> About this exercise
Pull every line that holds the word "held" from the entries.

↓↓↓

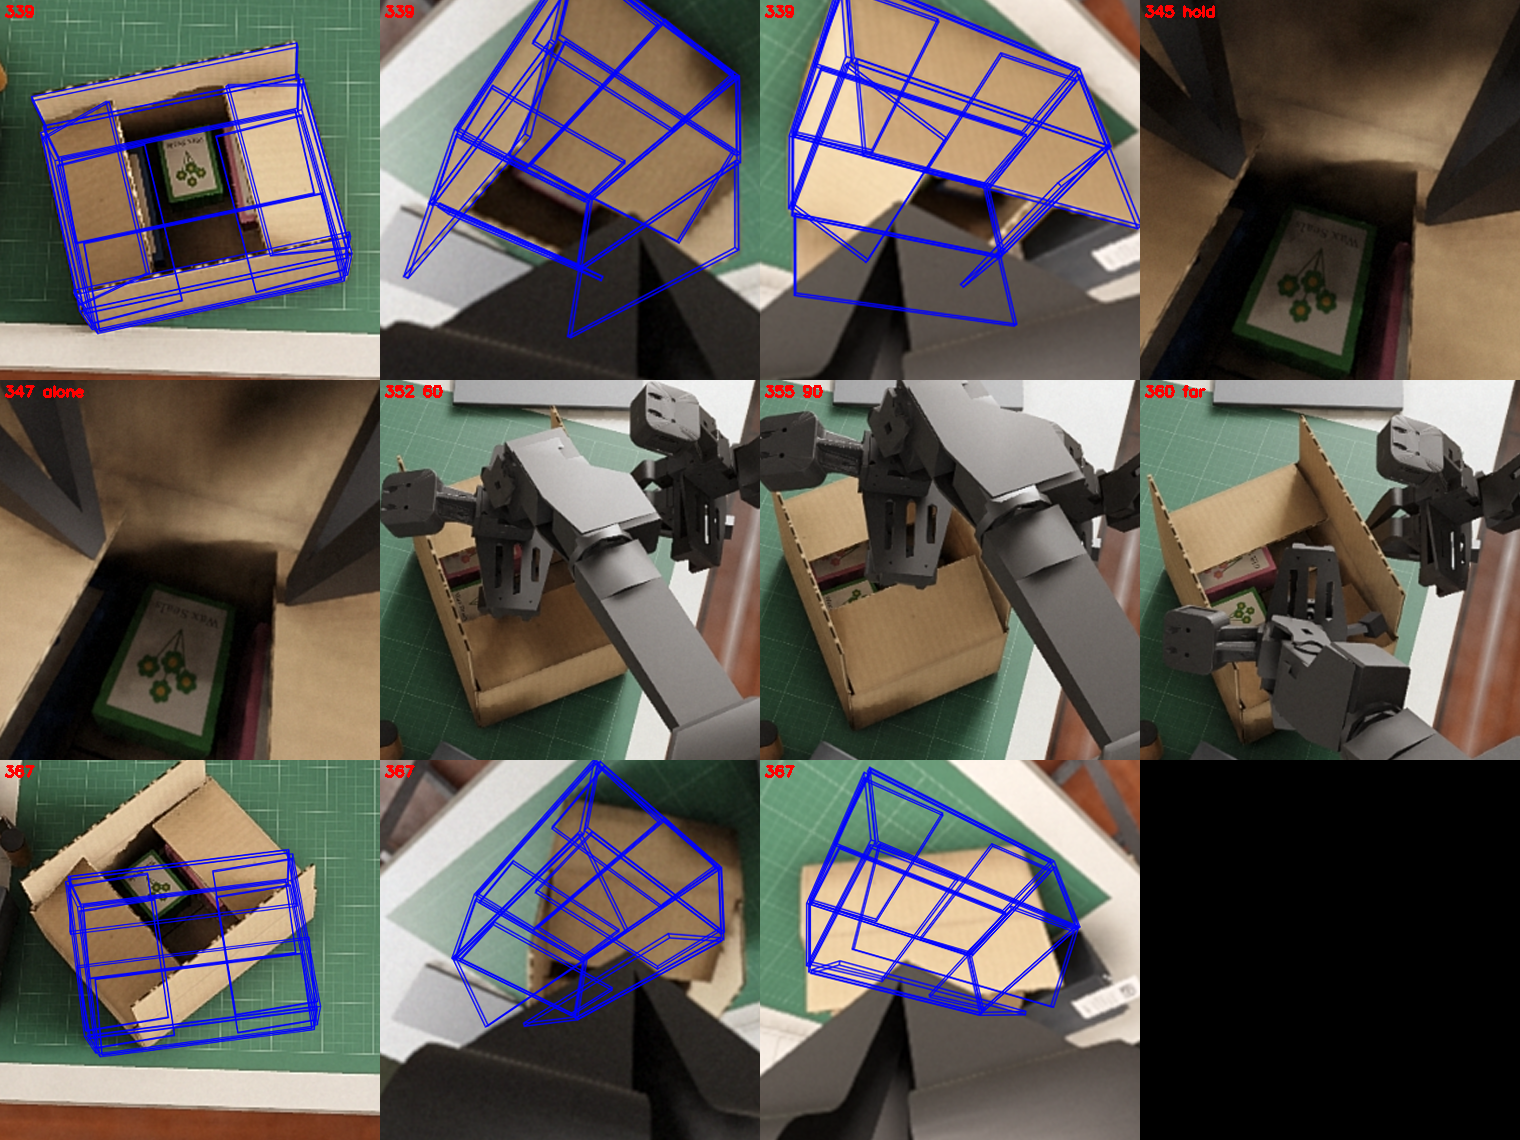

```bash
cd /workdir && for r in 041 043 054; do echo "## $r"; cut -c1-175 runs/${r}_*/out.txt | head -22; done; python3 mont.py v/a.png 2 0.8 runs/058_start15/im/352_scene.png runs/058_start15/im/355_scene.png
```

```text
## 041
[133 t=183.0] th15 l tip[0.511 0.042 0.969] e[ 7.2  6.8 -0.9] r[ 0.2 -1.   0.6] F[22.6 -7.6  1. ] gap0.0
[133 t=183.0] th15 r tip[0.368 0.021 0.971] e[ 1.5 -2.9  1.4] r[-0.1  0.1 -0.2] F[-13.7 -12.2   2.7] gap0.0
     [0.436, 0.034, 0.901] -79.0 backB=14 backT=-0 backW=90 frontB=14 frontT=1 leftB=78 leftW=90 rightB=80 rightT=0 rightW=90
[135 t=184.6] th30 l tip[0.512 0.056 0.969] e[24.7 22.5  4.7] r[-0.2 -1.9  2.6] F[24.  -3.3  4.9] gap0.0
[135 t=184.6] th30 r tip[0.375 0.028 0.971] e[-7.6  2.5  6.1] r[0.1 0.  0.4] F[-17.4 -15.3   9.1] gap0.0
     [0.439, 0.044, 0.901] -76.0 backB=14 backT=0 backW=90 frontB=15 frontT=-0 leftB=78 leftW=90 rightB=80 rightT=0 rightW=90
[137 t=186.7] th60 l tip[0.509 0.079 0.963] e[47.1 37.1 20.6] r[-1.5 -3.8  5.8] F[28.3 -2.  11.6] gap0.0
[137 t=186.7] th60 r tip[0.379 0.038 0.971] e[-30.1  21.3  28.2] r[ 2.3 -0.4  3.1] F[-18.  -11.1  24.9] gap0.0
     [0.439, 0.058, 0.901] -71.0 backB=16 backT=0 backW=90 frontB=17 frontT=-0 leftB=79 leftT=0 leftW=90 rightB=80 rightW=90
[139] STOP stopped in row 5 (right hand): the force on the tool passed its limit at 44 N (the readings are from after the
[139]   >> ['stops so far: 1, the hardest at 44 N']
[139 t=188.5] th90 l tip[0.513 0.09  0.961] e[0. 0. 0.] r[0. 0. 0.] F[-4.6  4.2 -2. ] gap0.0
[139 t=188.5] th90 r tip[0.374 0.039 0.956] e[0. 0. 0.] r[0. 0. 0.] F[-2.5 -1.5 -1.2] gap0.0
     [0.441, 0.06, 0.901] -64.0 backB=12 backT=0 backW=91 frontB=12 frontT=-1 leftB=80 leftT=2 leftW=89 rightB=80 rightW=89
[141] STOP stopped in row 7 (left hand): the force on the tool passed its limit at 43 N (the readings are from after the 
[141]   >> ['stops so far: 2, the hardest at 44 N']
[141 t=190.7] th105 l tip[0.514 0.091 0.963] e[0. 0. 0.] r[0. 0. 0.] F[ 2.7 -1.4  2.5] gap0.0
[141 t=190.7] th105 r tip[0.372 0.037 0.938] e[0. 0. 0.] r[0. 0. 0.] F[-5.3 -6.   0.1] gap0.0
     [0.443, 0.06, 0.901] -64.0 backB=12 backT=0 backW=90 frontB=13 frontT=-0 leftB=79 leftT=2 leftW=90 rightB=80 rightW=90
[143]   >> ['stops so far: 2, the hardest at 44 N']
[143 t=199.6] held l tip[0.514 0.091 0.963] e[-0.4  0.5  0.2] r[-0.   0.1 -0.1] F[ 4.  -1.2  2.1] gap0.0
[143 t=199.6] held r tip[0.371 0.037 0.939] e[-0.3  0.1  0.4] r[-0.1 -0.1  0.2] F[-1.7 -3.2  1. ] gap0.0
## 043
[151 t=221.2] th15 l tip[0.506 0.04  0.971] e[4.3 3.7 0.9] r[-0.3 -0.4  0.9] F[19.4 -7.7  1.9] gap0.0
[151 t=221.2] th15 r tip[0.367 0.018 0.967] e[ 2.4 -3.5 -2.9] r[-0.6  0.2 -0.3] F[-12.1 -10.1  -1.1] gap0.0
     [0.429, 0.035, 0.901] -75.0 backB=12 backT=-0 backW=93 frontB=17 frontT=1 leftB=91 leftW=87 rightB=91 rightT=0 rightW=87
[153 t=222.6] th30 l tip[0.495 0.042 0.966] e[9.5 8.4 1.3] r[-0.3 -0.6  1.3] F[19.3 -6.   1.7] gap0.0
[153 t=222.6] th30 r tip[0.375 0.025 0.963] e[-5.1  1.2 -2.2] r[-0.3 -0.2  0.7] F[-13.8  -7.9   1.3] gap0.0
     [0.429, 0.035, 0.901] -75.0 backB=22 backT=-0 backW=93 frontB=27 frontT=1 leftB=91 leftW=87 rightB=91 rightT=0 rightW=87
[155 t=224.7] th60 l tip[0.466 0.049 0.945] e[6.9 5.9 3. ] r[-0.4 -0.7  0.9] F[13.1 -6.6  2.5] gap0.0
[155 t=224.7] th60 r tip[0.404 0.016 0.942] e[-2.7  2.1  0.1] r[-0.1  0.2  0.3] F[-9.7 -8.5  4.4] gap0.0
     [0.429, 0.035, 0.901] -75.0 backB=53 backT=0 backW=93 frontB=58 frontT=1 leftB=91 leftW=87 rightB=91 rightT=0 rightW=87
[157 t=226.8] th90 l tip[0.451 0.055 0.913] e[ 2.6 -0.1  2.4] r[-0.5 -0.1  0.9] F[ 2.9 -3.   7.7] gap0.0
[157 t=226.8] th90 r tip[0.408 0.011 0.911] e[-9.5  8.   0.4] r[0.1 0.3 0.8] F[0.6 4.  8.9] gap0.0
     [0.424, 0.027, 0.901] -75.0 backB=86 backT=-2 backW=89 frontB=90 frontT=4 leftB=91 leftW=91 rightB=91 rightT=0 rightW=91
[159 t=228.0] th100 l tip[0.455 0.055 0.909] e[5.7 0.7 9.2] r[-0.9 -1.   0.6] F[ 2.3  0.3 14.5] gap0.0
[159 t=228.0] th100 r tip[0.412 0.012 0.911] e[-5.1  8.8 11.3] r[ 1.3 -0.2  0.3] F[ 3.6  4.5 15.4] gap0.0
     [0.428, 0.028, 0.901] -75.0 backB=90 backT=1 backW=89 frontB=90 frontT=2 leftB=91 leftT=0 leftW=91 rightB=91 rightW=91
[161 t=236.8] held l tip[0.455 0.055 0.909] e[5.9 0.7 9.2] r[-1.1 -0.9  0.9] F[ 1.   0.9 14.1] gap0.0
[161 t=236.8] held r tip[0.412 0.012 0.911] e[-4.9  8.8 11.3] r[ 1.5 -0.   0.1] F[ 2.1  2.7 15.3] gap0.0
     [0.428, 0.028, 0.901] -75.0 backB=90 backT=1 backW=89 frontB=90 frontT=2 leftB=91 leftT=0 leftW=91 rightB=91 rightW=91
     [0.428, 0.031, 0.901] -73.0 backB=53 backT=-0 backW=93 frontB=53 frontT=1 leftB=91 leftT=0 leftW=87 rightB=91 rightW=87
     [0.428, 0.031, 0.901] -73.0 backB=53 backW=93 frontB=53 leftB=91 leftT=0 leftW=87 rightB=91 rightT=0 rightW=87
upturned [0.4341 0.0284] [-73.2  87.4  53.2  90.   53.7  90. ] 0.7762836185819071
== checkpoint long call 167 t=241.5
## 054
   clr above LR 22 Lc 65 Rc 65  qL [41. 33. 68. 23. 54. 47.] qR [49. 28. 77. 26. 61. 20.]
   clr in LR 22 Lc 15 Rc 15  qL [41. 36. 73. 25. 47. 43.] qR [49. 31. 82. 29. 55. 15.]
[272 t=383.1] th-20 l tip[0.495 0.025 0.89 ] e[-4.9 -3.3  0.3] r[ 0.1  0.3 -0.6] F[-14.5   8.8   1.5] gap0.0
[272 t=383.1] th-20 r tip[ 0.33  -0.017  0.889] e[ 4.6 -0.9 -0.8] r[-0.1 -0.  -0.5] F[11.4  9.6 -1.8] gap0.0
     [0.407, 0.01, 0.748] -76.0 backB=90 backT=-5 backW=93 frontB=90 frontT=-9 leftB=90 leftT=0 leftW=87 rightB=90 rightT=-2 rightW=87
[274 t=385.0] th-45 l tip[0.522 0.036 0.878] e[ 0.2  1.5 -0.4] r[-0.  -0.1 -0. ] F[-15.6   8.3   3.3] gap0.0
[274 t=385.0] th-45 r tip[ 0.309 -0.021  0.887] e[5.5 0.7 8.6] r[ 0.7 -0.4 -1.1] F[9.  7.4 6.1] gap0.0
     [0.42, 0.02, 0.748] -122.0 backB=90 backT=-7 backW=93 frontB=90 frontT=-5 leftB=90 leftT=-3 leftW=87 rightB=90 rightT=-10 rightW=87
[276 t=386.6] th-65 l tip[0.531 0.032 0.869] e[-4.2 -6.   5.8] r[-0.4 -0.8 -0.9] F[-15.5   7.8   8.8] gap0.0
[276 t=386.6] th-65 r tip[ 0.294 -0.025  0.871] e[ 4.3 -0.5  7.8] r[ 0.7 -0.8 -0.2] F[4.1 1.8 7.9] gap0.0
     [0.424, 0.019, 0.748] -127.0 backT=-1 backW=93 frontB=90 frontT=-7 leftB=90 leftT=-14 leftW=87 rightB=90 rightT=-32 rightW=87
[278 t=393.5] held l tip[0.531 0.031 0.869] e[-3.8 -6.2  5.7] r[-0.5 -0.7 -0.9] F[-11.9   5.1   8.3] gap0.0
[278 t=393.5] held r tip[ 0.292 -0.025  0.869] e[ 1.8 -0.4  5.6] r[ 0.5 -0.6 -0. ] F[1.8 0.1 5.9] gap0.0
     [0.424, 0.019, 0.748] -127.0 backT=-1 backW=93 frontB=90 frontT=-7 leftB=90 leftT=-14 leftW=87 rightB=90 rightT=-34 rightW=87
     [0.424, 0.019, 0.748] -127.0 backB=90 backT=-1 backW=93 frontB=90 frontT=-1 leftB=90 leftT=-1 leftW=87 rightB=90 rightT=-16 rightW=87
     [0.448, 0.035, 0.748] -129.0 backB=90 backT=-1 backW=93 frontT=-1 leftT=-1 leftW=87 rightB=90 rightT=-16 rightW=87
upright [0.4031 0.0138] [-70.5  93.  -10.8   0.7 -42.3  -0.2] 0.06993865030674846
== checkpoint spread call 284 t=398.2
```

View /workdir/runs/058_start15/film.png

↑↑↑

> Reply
[143 t=199.6] held l tip[0.514 0.091 0.963] e[-0.4  0.5  0.2] r[-0.   0.1 -0.1] F[ 4.  -1.2  2.1] gap0.0
[143 t=199.6] held r tip[0.371 0.037 0.939] e[-0.3  0.1  0.4] r[-0.1 -0.1  0.2] F[-1.7 -3.2  1. ] gap0.0
[161 t=236.8] held l tip[0.455 0.055 0.909] e[5.9 0.7 9.2] r[-1.1 -0.9  0.9] F[ 1.   0.9 14.1] gap0.0
[161 t=236.8] held r tip[0.412 0.012 0.911] e[-4.9  8.8 11.3] r[ 1.5 -0.   0.1] F[ 2.1  2.7 15.3] gap0.0
[278 t=393.5] held l tip[0.531 0.031 0.869] e[-3.8 -6.2  5.7] r[-0.5 -0.7 -0.9] F[-11.9   5.1   8.3] gap0.0
[278 t=393.5] held r tip[ 0.292 -0.025  0.869] e[ 1.8 -0.4  5.6] r[ 0.5 -0.6 -0. ] F[1.8 0.1 5.9] gap0.0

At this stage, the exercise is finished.